With her daughter a young woman, the Utah cowgirl then went to work for a prestigious labor law firm in Philadelphia, learned to navigate the big city, and worked on behalf of union employees. Although brought up in a Mormon family, while living in Philly her love of the history and tradition of the Jewish culture led to a conversion to Judaism. The Rabbi wasn’t eager to work with her. But, he saw how bright she was and she won him over with her persistence.

She stayed in Philadelphia for five years, but by then she had had enough of the icy winters back east and a new challenge awaited her in Las Vegas working for casino icon Margaret Elardi at the Frontier Hotel and Casino. The Elardi family was in the middle of a six-year strike by the Culinary Union. They needed labor expertise, and working for Mrs. E would prove to be an inspiration.

When Elardi abruptly sold the Frontier after years of union harassment, Sheldon Adelson was just drawing plans for his Venetian Hotel and Casino. It was a perfect fit. Adelson insisted on opening non-union and needed a lawyer who would go toe-to-toe with both the union bosses in the boardroom, and the rank-and-file picketers out on the sidewalk.

When Adelson purchased the Sands Hotel, he inherited its union employees and didn’t necessarily care about being a union property or not.

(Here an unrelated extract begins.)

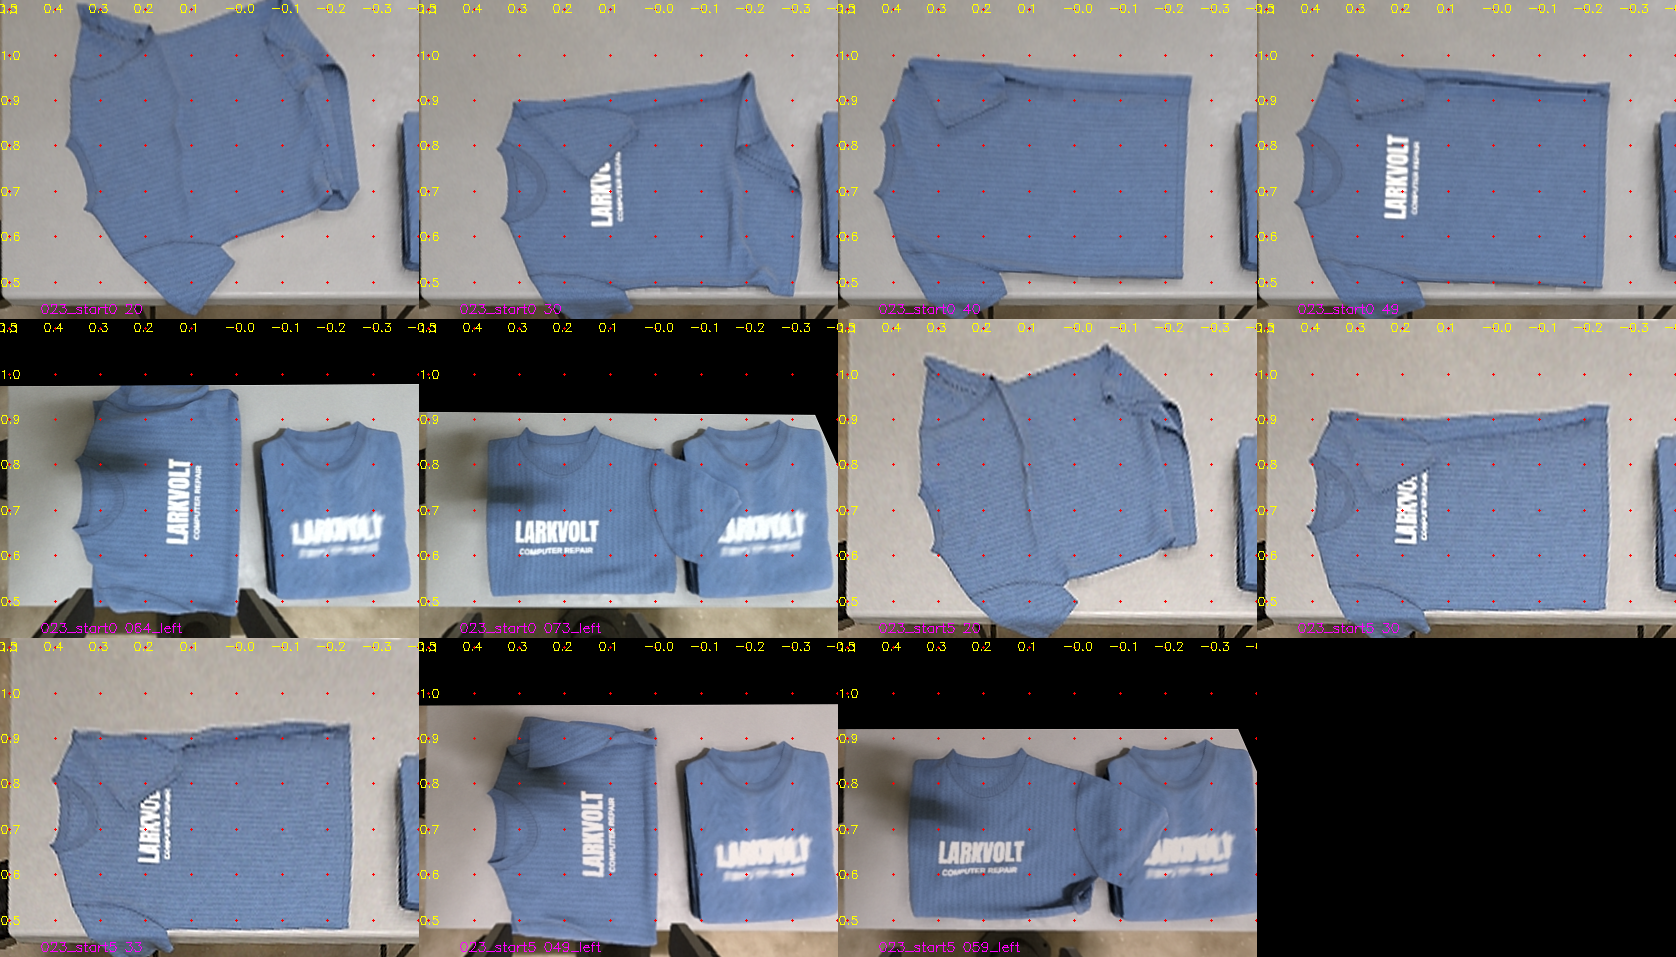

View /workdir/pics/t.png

But one morning a Culinary Union employee working behind the counter of a yogurt stand refused to serve him. The employee who had the job classification that allowed for waiting on customers was on break. The two employees left behind the counter could not, per the union contract. Adelson knew he couldn’t operate a 5-star resort with those union rules.

The union bosses wouldn’t budge, and told Adelson and his lawyers that the Venetian would never get out of the ground if they didn’t sign their contract. After all, Las Vegas is a union town, the “new Detroit” they call it. Bartenders and maids can’t be outsourced to India.

Adelson and his team believed his employees should vote as to whether they wanted union representation. The union brass would have none of it. They would only organize from the top down, demanding that Adelson sign a neutrality agreement that is anything but. Adelson chose to fight and against all odds, the Venetian remains the only non-union Strip property to this day. But, the fight goes on daily; with labor laws stacked in the unions’ favor, it takes crafty lawyering to keep them at bay.

Our single mother, high school dropout stayed with the Venetian until this year, when she opened the Las Vegas office for Grotta, Glassman & Hoffman, P.C., a firm that is dedicated to preserving the rights and prerogatives of employers. Her daughter Brenda earned her college degree, is married to a successful businessman, and has produced a beautiful granddaughter Breanna, who grandma can’t get enough of.

Being a single mom is not debilitating, Deanna Forbush has proved that. Her birthday is tomorrow, but it would be bad form to give away her age, other than to say it’s a big one, ending in zero. "I would often see the stress overcoming her," Brenda says, "and she would just look at me with this half tear, half angry look, as if she was giving herself an internal pep talk. She often said that if it weren’t for me, for the need to show me that I was from someone worth her salt that she would have quit many times. But she just kept plugging away, essentially because it was our only way out."

In honor of single mothers everywhere who decline government help, pull themselves up by their bootstraps and "make hay while the sun shines," wish Deanna a happy birthday.